I could go on and on and on. You get the picture.

By the way, last month I wrote a column for The Waterloo Region Record about factory farm fires that generated angry letters to the editor and a counterpoint column. Interestingly, not a single one of these people who didn't like me pointing out how ghastly and immoral it is that tens of thousands of animals die horrific deaths in factory fires each year in Canada offered a direct challenge to my assertions.


When confronted with the truth, foes of animal rights seldom challenge the truth. More typically, they lash out at the messenger or try to portray animal rights advocates as nut cases or enemies of farmers. It's a load of garbage. And it's a fallacy. We're not the enemies of farmers. We are opposed to anyone who abuses and mistreats animals. And we are determined to use our voices to help the voiceless, no matter what the cost.

Yesterday, a fire at a factory farm in Abbotsford, British Columbia killed 32,000 broiler chickens. Add that to the almost 80,000 animals who have already perished in farm fires in Canada since January 2010 and now you are looking at MORE THAN 100,000 ANIMALS WHO HAVE DIED IN FARM FIRES IN 2010 ALONE (and we're only in June, people). See the article on the Abbotsford fire here, complete with a video.

There will always be men and women who will do their damnedest to justify this sorry state of affairs. They are the heirs of the same inhumane worldview of the men and women who defended slavery in the 19th Century. History has left slavery's defender's in the dust. In time, History will do the same to those who seek to justify the terrible treatment of factory farm animals.

Thursday, April 15, 2010

Time for some Pie in the Sky... With Vegan Ice Cream on Top! (Well, maybe not... let's face it... vegan ice cream sucks...)

The Humane Society of the United States (HSUS) is generating a lot of controversy as a result of its decision to make public undercover video footage shot inside of America's two largest egg farms. Apparently, the film shows "workers slamming chickens into metal bins and dead animals littering cages." (Source) The footage was shot secretly inside of facilities belonging to Rose Acre Farms and Rembrandt Enterprises, both located in Iowa.

The video footage has sparked a war of words between HSUS and the food industry. Unfortunately, the debate has nothing to do with the rights of the hens. As HSUS President Wayne Pacelle announced at a news conference in Des Moines yesterday: "We're not asking for an end to the confinements of animals in buildings. We're asking they not be crammed into cages and crates barely larger than their bodies." (Source)

He went on to say: "Those same producers are producing cage-free eggs by the millions to account for the growing demand for these products. We're not talking about a pie-in-the-sky alternative." (Source)

Well, I say: Let's talk about pie-in-the-sky alternatives. These puny animal welfare measures do nothing but provide short-term feel-good solutions to lull food consumers back into a state of denial.

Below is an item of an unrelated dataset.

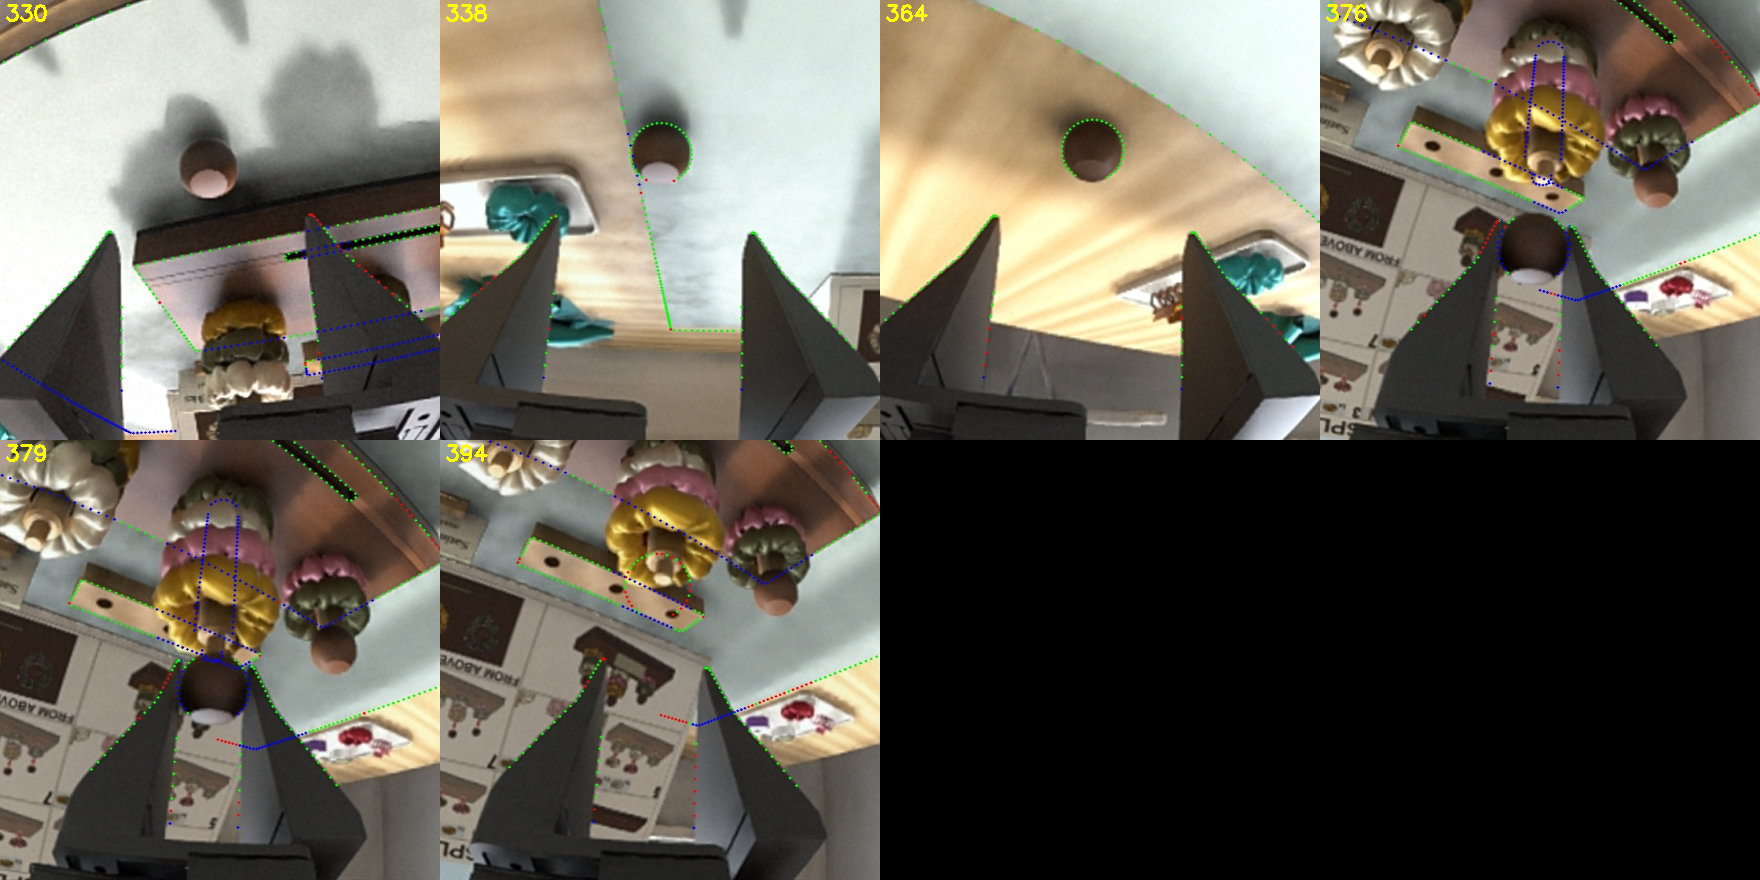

How is it going to change the harsh conditions and rampant abuses in these egg-laying facilities to switch from caged hens to cage-free hens? How will that help one iota? Will it stop workers from slamming the chickens? Will it make life better for the chickens? Will they be anything other than slaves, forced to lay eggs for human beings who don't need eggs to survive?

Nobody talks about pie-in-the-sky alternatives anymore. People are too focused on pragmatic solutions. But if nobody aims high, great change will never come. In 1850, abolitionism was about as "pie in the sky" as you can get. The handful of brave men and women who wanted to free African Americans from bondage in the middle of the 19th Century faced persecution, ostracism, even death. And they did NOT have the press or courts or politicians on their side.

But they had something far more powerful going for them: They had right on their side. They had justice on their side. And these are far more than simple abstractions...

Use that damning video footage for something far more meaningful than a debate over caged versus cage-free eggs. Use it to show the beauty of birds that bond with their parents and offspring, understand mathematics, enjoy a day out in the sun as much of the rest of us, and have a right to live full and peaceful lives.

Pie in the sky? Sure. Right and just? Yes.